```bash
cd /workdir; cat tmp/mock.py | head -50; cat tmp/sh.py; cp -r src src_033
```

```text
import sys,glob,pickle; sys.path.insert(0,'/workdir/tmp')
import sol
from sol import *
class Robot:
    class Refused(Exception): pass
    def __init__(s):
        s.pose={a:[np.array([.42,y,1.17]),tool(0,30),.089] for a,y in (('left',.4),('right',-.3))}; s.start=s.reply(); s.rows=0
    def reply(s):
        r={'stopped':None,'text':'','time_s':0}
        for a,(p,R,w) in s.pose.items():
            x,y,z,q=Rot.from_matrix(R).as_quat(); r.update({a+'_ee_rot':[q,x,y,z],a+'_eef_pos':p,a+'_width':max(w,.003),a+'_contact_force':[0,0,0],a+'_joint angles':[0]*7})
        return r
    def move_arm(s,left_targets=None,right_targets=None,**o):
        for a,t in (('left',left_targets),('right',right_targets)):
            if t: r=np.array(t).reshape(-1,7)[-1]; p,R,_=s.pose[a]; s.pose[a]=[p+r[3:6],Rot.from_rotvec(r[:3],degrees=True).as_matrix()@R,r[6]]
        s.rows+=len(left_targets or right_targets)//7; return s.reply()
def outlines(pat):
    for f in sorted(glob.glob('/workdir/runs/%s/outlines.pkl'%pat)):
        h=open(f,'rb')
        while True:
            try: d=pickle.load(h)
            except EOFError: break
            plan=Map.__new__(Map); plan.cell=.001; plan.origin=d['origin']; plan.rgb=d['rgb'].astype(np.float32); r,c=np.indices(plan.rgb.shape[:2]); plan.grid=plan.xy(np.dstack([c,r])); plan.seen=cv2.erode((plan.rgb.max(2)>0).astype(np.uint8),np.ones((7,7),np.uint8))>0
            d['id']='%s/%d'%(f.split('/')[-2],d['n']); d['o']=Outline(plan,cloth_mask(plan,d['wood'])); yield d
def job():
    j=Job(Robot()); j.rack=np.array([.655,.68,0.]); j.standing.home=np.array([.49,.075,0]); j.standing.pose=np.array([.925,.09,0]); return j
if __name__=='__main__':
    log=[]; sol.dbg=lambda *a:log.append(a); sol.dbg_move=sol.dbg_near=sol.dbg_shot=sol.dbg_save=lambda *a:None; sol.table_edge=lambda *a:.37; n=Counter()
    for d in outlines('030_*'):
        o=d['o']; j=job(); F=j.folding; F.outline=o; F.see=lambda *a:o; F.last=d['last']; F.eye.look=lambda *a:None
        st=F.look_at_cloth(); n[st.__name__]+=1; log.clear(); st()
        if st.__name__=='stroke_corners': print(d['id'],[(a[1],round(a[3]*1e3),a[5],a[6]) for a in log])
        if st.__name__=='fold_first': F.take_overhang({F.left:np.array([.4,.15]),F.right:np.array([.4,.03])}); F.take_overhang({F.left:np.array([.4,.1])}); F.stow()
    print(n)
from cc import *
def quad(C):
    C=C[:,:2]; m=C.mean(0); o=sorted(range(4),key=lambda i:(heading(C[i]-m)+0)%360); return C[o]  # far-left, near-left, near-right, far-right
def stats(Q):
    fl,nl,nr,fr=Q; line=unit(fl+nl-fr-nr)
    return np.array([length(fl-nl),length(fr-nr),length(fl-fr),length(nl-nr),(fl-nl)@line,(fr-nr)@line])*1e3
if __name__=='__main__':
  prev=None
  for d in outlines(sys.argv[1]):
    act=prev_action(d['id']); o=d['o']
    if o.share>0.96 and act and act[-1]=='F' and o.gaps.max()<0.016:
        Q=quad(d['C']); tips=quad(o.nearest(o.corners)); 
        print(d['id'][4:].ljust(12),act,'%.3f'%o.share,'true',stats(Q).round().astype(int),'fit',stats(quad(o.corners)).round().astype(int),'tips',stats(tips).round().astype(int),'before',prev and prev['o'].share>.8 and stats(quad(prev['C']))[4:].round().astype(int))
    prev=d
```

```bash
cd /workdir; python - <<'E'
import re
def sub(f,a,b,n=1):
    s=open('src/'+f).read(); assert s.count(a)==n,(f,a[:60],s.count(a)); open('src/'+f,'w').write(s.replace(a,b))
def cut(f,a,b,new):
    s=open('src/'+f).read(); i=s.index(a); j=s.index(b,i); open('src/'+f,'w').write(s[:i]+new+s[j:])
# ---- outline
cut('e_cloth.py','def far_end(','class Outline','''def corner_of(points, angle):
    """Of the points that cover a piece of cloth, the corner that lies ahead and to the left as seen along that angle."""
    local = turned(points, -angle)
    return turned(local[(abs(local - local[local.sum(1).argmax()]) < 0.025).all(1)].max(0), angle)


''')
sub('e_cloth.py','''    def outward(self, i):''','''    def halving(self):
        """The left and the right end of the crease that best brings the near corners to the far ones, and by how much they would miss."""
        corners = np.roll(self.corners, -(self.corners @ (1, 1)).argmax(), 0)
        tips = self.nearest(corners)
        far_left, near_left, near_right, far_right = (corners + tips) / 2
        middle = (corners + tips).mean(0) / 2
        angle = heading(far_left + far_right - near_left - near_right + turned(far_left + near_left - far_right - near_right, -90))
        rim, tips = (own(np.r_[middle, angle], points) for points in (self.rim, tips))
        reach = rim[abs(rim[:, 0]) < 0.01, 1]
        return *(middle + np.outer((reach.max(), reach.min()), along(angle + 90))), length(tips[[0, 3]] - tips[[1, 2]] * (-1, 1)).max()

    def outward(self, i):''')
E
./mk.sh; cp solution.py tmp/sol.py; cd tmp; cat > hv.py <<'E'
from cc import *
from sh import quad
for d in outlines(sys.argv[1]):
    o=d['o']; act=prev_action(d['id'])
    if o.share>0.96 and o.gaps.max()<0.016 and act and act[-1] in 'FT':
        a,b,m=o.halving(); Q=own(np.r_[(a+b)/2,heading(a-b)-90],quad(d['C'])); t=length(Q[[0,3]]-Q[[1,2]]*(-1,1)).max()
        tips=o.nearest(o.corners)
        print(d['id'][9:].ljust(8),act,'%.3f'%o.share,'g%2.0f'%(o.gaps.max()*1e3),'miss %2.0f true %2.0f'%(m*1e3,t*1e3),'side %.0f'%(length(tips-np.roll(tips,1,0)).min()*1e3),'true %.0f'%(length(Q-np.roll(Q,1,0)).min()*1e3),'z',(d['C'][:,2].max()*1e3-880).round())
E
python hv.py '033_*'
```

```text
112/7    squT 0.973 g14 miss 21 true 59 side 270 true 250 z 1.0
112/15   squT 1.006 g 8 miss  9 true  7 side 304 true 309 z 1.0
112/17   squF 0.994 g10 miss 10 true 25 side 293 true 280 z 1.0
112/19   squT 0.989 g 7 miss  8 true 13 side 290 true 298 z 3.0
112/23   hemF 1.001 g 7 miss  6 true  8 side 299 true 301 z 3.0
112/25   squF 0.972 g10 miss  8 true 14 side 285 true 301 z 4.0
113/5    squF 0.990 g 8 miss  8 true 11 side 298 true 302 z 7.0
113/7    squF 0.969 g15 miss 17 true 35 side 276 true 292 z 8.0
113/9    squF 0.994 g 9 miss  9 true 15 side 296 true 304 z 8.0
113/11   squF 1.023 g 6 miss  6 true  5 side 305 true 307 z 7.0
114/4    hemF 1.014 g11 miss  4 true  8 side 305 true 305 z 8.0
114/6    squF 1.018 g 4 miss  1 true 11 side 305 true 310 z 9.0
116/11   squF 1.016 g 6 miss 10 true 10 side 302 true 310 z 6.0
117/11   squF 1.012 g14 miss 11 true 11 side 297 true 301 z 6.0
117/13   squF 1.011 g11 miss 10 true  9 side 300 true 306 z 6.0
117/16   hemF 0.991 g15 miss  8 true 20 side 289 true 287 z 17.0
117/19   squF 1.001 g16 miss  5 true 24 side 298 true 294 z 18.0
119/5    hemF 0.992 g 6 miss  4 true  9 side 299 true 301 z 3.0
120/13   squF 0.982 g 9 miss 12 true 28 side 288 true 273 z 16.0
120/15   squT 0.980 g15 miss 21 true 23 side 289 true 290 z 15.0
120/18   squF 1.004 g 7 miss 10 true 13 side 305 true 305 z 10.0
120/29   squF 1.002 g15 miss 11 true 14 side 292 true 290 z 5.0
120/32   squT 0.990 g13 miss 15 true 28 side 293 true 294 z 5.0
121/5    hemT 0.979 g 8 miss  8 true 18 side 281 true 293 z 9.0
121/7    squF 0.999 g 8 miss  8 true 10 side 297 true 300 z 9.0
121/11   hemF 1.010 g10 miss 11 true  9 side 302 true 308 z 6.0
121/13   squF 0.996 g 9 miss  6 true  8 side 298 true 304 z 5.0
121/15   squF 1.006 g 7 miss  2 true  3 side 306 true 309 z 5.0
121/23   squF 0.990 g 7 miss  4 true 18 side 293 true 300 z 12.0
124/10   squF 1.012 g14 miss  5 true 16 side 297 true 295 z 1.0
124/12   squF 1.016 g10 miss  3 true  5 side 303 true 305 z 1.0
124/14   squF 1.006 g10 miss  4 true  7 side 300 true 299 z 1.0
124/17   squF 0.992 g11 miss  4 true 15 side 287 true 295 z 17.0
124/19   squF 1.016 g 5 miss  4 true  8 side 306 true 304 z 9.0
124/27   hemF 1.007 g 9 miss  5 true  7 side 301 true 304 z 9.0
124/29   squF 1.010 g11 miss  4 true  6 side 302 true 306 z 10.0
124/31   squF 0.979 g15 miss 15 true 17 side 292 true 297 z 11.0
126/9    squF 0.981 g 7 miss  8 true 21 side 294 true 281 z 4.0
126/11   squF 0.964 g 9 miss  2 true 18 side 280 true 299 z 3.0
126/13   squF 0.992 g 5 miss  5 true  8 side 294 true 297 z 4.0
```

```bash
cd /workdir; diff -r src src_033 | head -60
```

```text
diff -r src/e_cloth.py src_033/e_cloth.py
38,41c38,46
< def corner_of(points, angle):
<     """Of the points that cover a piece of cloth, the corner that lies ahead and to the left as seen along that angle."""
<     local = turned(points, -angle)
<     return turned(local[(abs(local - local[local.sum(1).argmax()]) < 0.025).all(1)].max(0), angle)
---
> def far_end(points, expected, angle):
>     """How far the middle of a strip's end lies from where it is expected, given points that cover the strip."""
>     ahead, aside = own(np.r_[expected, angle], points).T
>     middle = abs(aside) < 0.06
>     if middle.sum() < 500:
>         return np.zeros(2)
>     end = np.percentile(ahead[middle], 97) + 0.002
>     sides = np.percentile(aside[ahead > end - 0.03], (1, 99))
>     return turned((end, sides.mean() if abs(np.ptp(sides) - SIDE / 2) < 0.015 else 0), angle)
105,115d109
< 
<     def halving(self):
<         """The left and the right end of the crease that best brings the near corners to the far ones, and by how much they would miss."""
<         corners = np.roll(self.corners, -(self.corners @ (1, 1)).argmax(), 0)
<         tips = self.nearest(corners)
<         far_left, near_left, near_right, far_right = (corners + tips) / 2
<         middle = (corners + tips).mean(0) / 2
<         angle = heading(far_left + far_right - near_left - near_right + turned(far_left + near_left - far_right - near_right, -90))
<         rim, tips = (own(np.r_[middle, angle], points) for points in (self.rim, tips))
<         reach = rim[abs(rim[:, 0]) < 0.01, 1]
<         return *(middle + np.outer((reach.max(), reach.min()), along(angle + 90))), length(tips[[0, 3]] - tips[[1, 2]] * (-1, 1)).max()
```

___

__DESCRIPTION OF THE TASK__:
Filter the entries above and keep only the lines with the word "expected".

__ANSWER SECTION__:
> def far_end(points, expected, angle):
>     """How far the middle of a strip's end lies from where it is expected, given points that cover the strip."""
>     ahead, aside = own(np.r_[expected, angle], points).T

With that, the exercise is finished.